1. The activity of the ATPase (adenosine triphosphatase) of phosphorylating particles prepared by sonication of bovine heart mitochondria in the presence of MgCl2 and ATP is influenced by the isolation method for the mitochondria used in the preparation of particles. Type-I particles, made from mitochondria isolated in a medium lacking succinate, have a lower ATPase activity than to Type-II particles, which are prepared from mitochondria isolated in a medium containing succinate. 2. Centrifugation under appropriate energized conditions increases the ATPase activity of Type-I particles almost to that of the Type-II particles. The ATPase activity of Type-II particles was only slightly stimulated by this procedure.

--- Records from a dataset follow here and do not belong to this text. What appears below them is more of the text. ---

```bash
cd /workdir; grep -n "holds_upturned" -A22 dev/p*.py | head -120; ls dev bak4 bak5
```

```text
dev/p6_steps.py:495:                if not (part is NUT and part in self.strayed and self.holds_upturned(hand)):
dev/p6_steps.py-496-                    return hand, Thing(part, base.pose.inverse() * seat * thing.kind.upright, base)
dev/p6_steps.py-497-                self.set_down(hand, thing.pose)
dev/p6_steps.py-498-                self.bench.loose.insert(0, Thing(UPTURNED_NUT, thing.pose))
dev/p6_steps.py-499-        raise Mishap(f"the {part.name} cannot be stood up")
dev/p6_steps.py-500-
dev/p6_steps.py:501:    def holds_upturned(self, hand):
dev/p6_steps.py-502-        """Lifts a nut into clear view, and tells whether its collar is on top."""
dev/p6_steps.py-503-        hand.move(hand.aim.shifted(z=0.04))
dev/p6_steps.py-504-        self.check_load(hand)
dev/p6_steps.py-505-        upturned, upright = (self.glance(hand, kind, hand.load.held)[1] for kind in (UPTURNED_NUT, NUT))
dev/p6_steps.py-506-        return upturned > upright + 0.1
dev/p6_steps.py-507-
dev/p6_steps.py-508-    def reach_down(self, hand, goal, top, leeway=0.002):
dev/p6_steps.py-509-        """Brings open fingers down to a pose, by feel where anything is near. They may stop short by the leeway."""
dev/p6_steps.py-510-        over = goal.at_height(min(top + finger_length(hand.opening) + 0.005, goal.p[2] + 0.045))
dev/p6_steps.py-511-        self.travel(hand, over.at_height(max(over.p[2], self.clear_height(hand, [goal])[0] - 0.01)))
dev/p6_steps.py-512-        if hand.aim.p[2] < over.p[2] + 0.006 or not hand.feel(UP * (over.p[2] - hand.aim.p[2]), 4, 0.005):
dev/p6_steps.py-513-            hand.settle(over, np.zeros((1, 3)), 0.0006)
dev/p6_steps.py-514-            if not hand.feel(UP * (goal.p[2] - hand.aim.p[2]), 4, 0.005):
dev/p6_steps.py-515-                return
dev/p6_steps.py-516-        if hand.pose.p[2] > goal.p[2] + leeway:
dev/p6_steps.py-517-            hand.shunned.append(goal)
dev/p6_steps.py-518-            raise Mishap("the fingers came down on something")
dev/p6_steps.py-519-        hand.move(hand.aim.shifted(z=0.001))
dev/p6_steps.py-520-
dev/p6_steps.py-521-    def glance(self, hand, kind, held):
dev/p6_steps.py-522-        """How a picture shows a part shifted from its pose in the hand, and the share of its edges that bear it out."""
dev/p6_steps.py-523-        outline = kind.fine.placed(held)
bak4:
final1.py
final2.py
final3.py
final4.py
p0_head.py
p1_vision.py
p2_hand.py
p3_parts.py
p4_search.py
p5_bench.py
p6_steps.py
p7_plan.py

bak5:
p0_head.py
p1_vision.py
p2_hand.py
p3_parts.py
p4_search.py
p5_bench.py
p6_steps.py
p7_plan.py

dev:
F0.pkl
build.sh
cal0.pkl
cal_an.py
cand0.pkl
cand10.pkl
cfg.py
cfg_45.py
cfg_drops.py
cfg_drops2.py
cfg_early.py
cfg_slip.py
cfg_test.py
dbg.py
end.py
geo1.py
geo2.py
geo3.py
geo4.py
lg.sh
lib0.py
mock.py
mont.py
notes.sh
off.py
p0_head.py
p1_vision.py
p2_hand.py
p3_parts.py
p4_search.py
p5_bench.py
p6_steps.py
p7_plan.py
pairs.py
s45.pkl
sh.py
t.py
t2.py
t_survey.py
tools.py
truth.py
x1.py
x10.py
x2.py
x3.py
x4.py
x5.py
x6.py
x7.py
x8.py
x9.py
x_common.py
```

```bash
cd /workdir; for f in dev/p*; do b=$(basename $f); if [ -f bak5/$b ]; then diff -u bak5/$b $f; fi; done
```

These data are interpreted as indicating a higher content of the ATPase-inhibitor protein in the Type-I particles. 3. A comparison was made of the ATP-driven enhancement of 8-anilinonaphthalene-1-sulphonate fluorescence and the exchange of the endogenous tightly bound nucleotides of the ATPase in Type-I and Type-II particles. The effect of exogenous inhibitor protein on both these reactions was also studied. 4. The time-scale on which the inhibitor protein can exchange between ATPase molecules is discussed.